A contagem foi restrita a fragmentos com dimensões de 300 micrômetros a 5 milímetros -maiores que a espessura de dois fios de cabelo e menores que a borracha na ponta de um lápis. Os plásticos mais encontrados foram o polietileno, o polipropileno e o isopor.

A praia com maior concentração de microplásticos do país é Barrancos, em Pontal do Paraná (PR), com 3.483,4 partículas de plástico por quilograma de areia. Na sequência, vem Balneário Grajaú, na mesma cidade paranaense. A terceira posição é ocupada pela orla de Olinda (PE).

O estudo aponta que diversas variáveis interferem na poluição por microplásticos no litoral, incluindo a influência urbana e a proximidade de portos, rodovias e refinarias de petróleo. O formato da praia também é relevante: locais mais “fechados”, com aberturas estreitas para o oceano, parecem menos sujeitos à contaminação por meio de correntes marítimas.

A presença de rios poluídos e canais de esgoto no entorno foi associada a altas concentrações de partículas nas areias de estados como Pará, Maranhão, Piauí, Sergipe, Bahia e Paraná.

Em São Paulo, as estruturas turísticas, como resorts, e a pressão da ocupação humana exercem efeitos significativos sobre a poluição, segundo a pesquisa.

Por outro lado, a presença de estruturas para descarte adequado de resíduos nas orlas coincidiu com menores concentrações de microplásticos. Causou surpresa aos cientistas a ausência de partículas em praias muito frequentadas, como a de Copacabana, no Rio de Janeiro, enquanto outros locais pouco visitados apresentaram grande carga de poluentes, sugerindo uma contaminação à distância.

“O plástico por si só é apenas a ponta do iceberg”, diz o pesquisador Thiarlen Marinho, primeiro autor do estudo. “Existem aditivos químicos altamente tóxicos e perigosos para o meio ambiente. Quando o plástico se quebra ao longo dos anos, esses compostos são liberados.”

Alguns materiais chegam a ser centenas de vezes mais perigosos que outros, graças aos aditivos.

“Para o índice de perigo do polietileno [um dos plásticos mais comuns] se equiparar ao do PVC, é preciso de 909 partículas de polietileno. Ou seja, uma partícula de PVC é equivalente a 909 partículas de polietileno em termos de periculosidade”, afirma Marinho.

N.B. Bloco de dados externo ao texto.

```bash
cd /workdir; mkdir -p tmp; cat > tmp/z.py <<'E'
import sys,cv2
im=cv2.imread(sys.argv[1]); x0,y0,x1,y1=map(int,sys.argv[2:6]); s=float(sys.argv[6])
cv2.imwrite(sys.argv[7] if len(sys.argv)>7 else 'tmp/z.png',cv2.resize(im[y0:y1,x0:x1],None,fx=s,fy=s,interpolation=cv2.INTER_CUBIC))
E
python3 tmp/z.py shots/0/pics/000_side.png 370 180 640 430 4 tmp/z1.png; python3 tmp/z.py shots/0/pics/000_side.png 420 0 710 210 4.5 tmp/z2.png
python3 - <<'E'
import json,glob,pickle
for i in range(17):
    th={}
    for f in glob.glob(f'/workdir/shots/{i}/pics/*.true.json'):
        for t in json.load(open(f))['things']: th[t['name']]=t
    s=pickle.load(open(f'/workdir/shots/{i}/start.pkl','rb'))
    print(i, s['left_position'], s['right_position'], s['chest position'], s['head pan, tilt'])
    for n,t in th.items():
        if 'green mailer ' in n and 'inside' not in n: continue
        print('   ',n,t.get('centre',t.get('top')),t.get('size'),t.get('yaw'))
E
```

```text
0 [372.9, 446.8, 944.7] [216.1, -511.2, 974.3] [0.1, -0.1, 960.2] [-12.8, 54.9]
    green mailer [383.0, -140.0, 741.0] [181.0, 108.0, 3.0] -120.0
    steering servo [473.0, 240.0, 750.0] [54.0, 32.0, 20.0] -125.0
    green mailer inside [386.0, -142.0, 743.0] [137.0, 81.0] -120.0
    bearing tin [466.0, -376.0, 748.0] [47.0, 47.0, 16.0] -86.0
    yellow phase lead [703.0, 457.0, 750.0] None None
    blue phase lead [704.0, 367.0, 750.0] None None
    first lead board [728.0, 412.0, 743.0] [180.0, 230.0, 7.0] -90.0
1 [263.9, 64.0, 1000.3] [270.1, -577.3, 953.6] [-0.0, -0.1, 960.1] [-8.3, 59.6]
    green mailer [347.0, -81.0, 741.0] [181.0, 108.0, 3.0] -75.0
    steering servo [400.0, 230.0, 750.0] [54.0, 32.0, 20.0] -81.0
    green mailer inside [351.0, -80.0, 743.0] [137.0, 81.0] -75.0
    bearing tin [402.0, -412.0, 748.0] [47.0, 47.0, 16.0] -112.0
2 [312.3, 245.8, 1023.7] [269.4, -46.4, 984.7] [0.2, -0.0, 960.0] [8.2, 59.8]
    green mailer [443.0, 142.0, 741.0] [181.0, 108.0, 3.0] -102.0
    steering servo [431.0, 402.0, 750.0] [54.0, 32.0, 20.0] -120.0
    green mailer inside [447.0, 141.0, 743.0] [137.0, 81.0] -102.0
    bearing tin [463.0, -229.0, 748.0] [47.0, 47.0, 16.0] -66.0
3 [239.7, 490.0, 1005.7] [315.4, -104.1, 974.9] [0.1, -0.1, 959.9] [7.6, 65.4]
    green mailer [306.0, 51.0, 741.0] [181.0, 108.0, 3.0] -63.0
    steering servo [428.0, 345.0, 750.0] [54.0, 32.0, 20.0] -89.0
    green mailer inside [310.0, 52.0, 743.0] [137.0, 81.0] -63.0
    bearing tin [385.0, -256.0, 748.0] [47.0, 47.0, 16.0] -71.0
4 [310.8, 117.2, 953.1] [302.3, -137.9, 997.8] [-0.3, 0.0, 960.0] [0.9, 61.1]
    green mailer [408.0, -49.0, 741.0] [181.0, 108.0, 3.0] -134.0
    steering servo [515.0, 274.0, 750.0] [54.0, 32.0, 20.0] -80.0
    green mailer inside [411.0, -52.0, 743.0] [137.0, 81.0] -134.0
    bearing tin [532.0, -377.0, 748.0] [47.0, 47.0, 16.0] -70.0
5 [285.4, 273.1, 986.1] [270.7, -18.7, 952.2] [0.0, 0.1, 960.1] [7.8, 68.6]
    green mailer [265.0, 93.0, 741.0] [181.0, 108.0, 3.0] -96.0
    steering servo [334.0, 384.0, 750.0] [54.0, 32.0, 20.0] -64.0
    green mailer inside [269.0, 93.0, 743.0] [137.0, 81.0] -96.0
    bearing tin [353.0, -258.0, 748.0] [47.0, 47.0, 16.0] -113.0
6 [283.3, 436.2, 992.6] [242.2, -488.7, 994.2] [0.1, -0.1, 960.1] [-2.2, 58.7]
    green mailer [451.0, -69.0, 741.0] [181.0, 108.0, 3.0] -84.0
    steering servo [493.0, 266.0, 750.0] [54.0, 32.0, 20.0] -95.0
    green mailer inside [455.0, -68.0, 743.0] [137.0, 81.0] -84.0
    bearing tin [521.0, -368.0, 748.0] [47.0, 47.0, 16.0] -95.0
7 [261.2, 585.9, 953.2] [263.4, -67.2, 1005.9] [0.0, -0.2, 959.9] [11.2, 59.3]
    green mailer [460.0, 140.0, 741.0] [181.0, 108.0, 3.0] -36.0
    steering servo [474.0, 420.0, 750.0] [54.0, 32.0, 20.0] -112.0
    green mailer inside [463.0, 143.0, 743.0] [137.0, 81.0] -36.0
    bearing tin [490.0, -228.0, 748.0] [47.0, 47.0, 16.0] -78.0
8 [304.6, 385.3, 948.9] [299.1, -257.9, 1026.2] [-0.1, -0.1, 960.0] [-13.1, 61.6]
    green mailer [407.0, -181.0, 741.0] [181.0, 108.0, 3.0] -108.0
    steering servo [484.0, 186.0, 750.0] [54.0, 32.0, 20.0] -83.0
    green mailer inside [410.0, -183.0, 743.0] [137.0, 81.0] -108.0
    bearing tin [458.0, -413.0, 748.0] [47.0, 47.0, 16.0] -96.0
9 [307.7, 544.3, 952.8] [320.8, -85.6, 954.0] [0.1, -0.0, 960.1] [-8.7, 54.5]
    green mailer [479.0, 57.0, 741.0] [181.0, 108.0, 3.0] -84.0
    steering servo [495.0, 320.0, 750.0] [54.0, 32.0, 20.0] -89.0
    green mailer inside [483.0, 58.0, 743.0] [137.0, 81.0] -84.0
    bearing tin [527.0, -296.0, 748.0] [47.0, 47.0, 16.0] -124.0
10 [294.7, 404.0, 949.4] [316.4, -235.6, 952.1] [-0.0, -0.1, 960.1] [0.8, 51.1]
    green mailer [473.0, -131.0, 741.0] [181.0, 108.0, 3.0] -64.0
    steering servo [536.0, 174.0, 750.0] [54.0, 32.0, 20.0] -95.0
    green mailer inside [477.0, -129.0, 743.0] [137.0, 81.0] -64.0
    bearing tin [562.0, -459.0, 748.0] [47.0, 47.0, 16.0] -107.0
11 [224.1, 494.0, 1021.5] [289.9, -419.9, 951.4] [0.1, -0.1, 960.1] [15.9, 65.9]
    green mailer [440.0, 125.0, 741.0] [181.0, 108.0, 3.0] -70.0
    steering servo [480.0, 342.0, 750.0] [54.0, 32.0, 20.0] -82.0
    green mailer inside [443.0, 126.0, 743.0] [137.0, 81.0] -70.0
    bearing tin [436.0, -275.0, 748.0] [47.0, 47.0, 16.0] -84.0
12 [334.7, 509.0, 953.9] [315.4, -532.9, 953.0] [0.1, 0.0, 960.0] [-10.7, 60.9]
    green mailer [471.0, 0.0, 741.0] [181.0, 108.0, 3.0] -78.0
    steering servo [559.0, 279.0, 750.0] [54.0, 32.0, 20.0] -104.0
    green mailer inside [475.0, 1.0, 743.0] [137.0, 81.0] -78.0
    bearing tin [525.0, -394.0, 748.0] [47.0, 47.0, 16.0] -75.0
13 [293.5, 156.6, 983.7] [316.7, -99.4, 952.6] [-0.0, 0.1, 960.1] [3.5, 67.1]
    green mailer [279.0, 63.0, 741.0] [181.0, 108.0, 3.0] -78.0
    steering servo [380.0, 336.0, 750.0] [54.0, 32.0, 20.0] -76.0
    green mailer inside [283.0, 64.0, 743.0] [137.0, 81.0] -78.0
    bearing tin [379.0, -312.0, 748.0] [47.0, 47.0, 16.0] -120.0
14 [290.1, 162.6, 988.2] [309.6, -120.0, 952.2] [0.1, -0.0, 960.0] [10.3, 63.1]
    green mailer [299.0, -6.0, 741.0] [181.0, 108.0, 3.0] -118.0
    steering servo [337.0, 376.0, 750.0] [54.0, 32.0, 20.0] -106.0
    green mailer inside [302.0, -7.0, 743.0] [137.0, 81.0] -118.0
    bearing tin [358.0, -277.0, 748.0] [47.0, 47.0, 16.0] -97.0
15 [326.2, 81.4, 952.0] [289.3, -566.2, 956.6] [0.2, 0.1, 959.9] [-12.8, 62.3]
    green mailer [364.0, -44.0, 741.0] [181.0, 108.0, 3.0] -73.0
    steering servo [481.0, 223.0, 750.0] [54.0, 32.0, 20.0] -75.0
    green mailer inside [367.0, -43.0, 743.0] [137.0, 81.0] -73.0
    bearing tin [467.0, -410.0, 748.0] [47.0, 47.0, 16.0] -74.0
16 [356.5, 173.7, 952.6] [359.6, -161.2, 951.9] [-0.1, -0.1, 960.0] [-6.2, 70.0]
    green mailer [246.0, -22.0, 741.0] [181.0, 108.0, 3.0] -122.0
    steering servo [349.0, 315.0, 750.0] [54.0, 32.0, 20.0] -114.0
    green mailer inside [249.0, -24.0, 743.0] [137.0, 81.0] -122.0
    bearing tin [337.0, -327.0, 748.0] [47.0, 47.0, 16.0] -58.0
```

A discrepância motivou a criação de um índice no estudo que considera a quantidade de poluentes e o tipo de plástico encontrado no local. A medida (que não tem uma unidade) representa o risco ecológico de contaminação por microplástico em cada um dos pontos analisados.

A praia Paraíso, em Torres (RS), lidera o ranking. Na segunda posição, vem Espigão do Acaraí, em Caucaia (CE), e Monsuaba, em Angra dos Reis (RJ). As regiões Sul e Sudeste concentram altos níveis de risco.

A intenção dos pesquisadores ao listar o grau de perigo aos ecossistemas em cada praia é identificar as áreas prioritárias para ações de controle e fiscalização.

“A poluição por microplástico é multifacetada e o cenário muda conforme o tempo. Nossa preocupação é a análise parar aqui e só ter um outro estudo como esse daqui a 20, 30 anos. Precisamos de um comitê de monitoramento para que o poder público continue investigando”, diz Marinho.

O presidente Lula (PT) sancionou em outubro um decreto que cria a Estratégia Nacional Oceano sem Plástico, que tem o objetivo de prevenir, reduzir e eliminar a poluição por plástico no oceano até 2030. O plano será liderado pelo MMA (Ministério do Meio Ambiente e Mudança do Clima).

“É urgente fortalecer a fiscalização sobre o descarte de resíduos, criar incentivos à inovação tecnológica para redução do uso de plásticos descartáveis e estimular modelos de economia circular que mantenham os materiais em uso por mais tempo”, afirma Malafaia.